The Ocean at the End of the Lane introduces audiences to Gaiman’s magical world and the much-loved characters that inhabit it, fully realised on stage. An award-winning creative team join Katy Rudd and Joel Horwood; with set design by Fly Davis (Beginning; Caroline or Change) and costume and puppet design by Samuel Wyer (The Boy in the Dress; 2022 Best Family Show Olivier Award winner for Wolf Witch Giant Fairy). Movement direction is by Steven Hoggett (The Curious Incident of the Dog in the Night-Time; Harry Potter and the Cursed Child), composition by Jherek Bischoff (LA based composer and multi-instrumentalist whose collaborators include David Byrne, Amanda Palmer, and Regina Spektor), lighting design is by Paule Constable (5 times winner of the Olivier Award for Best Lighting Design, including for The Ocean at the End of the Lane in 2020), sound design by Ian Dickinson for Autograph (Angels in America; Small Island; The Curious Incident of the Dog in the Night-Time), magic and illusions direction and design by Jamie Harrison (Harry Potter and the Cursed Child) and puppetry direction by Finn Caldwell (2022 Olivier Award winner for Life of Pi; War Horse). Tour casting is by Sarah Hughes CDG. Cast to be announced.

The Ocean at the End of the Lane is suitable for ages 12+.

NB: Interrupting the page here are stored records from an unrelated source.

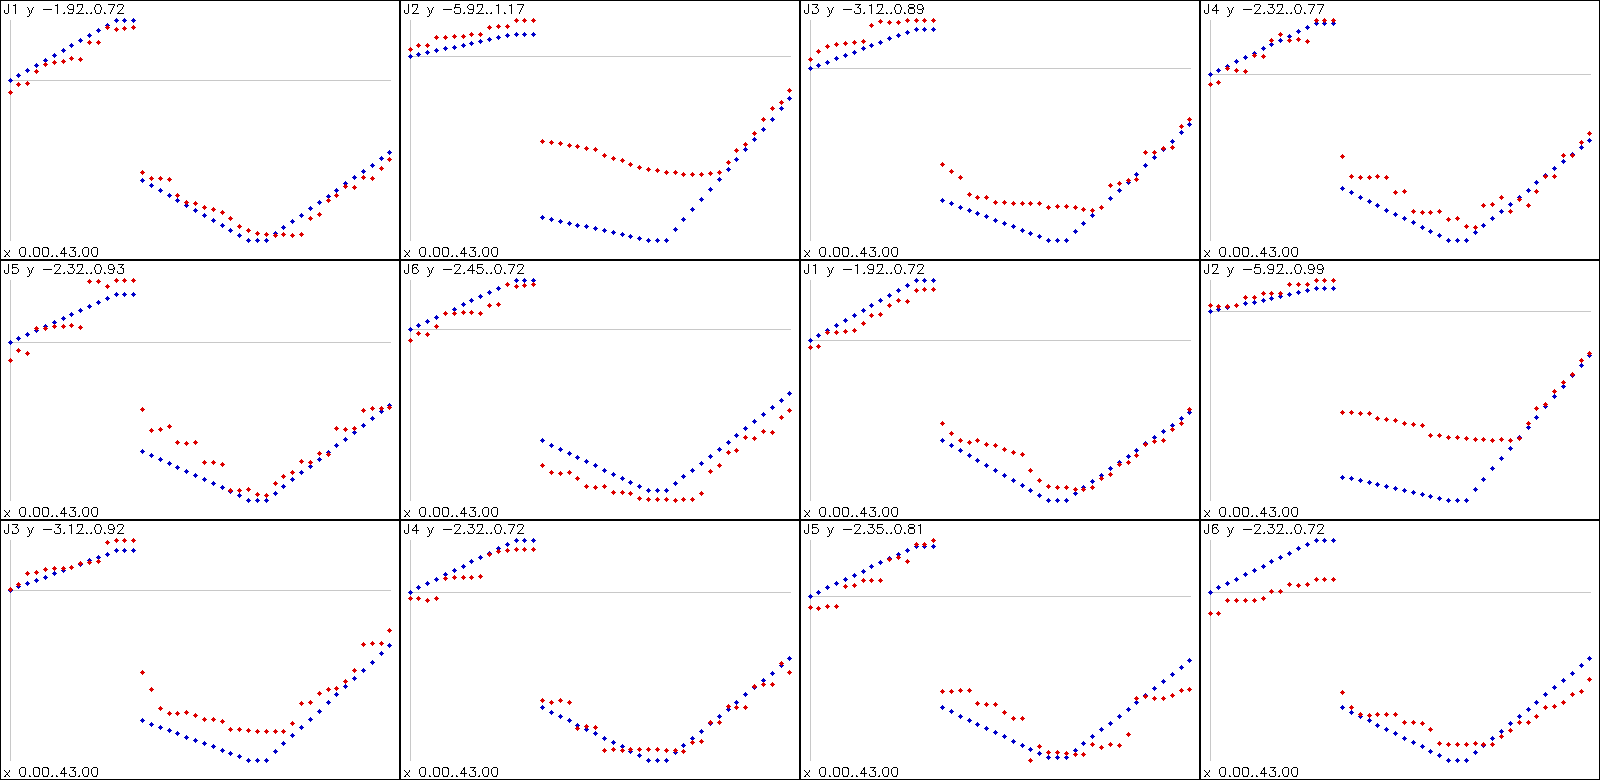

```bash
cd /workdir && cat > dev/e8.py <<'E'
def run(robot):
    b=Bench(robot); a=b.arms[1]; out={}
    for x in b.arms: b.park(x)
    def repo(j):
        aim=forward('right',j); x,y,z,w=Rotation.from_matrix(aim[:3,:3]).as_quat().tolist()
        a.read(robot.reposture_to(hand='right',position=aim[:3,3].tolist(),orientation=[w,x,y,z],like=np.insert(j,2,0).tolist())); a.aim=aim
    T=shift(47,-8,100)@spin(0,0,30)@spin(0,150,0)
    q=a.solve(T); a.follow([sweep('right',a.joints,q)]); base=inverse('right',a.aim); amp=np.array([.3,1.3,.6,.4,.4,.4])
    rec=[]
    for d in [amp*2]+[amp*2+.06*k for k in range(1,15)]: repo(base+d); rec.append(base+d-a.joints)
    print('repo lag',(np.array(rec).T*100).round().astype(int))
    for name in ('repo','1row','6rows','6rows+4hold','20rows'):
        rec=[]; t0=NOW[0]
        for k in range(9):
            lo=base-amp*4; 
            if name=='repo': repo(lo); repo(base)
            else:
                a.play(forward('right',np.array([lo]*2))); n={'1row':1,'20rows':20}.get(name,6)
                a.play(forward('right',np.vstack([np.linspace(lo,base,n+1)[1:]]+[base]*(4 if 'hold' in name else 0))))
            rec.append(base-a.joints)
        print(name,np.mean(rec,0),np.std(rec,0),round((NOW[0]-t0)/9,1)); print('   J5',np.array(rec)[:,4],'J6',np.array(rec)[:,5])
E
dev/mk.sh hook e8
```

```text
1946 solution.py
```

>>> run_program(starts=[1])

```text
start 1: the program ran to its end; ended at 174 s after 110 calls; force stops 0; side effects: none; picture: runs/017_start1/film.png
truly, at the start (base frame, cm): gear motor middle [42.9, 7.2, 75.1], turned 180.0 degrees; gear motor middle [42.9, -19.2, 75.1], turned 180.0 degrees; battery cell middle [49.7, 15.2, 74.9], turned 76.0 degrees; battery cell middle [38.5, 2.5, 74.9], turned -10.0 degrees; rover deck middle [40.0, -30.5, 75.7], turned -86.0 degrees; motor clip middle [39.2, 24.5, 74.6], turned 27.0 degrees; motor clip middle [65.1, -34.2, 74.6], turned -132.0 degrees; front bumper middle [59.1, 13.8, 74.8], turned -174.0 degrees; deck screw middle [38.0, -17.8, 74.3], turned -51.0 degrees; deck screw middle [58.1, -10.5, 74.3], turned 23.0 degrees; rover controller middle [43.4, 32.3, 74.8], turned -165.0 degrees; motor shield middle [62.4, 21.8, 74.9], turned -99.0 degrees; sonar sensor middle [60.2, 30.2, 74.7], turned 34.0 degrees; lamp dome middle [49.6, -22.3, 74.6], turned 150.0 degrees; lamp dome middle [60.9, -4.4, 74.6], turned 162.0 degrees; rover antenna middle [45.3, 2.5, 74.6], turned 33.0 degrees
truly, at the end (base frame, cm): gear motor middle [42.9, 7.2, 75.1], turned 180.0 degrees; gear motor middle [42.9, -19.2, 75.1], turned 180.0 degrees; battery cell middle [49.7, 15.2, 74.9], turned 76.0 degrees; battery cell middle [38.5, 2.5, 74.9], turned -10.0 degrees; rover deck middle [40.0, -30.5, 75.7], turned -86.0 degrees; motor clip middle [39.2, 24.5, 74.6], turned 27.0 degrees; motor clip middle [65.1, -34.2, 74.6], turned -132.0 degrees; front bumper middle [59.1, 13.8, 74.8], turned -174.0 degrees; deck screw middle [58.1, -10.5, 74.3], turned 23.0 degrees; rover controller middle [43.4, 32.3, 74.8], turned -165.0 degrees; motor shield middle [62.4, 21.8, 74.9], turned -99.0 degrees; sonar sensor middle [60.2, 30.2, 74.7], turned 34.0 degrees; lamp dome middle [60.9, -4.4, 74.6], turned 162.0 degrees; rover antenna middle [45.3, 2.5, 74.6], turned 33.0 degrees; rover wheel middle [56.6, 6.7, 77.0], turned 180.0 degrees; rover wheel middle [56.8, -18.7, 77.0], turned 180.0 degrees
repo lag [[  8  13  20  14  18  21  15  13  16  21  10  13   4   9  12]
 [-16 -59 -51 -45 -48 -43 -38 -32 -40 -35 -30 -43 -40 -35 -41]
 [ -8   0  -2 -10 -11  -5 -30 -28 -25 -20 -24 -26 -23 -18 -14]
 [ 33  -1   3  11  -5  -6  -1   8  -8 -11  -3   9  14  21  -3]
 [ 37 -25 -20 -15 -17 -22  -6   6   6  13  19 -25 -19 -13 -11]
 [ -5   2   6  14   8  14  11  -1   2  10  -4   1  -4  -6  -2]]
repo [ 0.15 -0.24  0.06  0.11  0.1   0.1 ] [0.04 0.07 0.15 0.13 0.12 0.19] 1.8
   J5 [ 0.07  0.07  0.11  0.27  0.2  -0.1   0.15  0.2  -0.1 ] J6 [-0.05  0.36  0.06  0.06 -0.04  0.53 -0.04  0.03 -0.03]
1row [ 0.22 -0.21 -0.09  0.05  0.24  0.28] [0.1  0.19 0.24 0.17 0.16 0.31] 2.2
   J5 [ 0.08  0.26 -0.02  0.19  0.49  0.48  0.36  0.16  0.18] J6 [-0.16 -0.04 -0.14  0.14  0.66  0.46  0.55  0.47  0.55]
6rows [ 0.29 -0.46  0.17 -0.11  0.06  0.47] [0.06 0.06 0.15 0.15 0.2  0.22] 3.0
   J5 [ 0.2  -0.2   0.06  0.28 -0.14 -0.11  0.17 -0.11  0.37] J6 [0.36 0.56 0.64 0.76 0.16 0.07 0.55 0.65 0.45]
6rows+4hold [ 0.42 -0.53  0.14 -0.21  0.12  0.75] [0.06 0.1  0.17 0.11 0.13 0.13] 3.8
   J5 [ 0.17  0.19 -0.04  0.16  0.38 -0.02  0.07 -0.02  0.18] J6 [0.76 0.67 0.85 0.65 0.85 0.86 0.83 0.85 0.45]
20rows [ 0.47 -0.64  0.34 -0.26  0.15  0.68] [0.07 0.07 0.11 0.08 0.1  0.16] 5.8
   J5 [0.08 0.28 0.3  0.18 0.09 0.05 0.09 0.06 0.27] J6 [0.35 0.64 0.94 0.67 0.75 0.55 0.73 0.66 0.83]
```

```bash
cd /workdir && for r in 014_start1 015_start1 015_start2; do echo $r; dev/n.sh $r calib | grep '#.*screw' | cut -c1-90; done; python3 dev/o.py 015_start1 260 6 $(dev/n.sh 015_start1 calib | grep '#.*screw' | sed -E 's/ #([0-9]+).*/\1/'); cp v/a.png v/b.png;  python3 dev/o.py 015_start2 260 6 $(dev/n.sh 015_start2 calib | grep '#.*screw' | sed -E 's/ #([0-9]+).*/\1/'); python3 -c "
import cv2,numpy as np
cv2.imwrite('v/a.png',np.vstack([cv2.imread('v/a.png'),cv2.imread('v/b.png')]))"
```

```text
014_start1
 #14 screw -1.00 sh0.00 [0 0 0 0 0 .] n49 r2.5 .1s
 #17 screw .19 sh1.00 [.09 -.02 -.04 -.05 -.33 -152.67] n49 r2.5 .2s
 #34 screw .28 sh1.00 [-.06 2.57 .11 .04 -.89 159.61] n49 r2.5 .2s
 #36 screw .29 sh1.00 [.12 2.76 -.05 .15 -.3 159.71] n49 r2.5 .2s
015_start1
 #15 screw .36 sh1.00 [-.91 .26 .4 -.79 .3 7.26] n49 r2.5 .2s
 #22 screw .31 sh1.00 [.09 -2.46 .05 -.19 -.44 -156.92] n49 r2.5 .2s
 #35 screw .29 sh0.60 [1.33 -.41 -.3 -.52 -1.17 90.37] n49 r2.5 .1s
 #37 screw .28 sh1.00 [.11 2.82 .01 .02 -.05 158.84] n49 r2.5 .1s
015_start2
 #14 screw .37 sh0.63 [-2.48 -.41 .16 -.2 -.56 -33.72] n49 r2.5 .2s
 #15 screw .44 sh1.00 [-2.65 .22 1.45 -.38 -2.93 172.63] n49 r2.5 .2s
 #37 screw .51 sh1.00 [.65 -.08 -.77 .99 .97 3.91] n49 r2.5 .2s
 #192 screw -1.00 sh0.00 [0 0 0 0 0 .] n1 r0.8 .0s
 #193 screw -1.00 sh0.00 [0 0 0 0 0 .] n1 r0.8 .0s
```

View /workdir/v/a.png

Featuring an ensemble cast of seventeen, the tour will open at The Lowry in Salford where it will play over Christmas (12 December 2022 – 7 January 2023), before visiting

  • New Victoria Theatre, Woking (24 – 28 Jan)
  • Leicester Curve (31 Jan – 11 Feb)
  • Theatre Royal Plymouth (14 – 25 Feb)
  • Sunderland Empire (28 Feb – 4 March)
  • Theatre Royal Bath (7 – 18 March)
  • Grand Opera House, Belfast (21 – 25 March)
  • Bord Gáis Energy Theatre, Dublin (28 March – 1 April)
  • The Alhambra Theatre, Bradford (4 – 8 April)
  • New Wimbledon Theatre (11 – 15 April)
  • Edinburgh Festival Theatre (18 – 22 April)
  • Liverpool Empire (2 – 6 May)
  • Sheffield Lyceum Theatre (9 – 20 May)
  • The Alexandra, Birmingham (23 – 27 May)
  • Wales Millennium Centre, Cardiff (30 May – 3 June)
  • Nottingham Theatre Royal (6 – 17 June)
  • New Theatre, Oxford (20 – 24 June)
  • Milton Keynes Theatre (27 June – 1 July)
  • Mayflower Theatre, Southampton (4 – 8 July)
  • Newcastle Theatre Royal (11 – 22 July)
  • Marlowe Theatre, Canterbury (25 – 29 July)
  • >>> Cliffs Pavilion, Southend (8 – 12 Aug)
  • Bristol Hippodrome (15 – 19 Aug)
  • His Majesty’s Theatre, Aberdeen (22 – 26 August)
  • King’s Theatre, Glasgow (29 August – 2 Sept)
  • >>> Norwich Theatre Royal (5 – 9 Sept)
  • Regent Theatre, Stoke-on-Trent (12 – 16 Sept)
  • Hall for Cornwall, Truro (19 – 23 Sept) and
  • Wolverhampton Grand Theatre (26 – 30 September).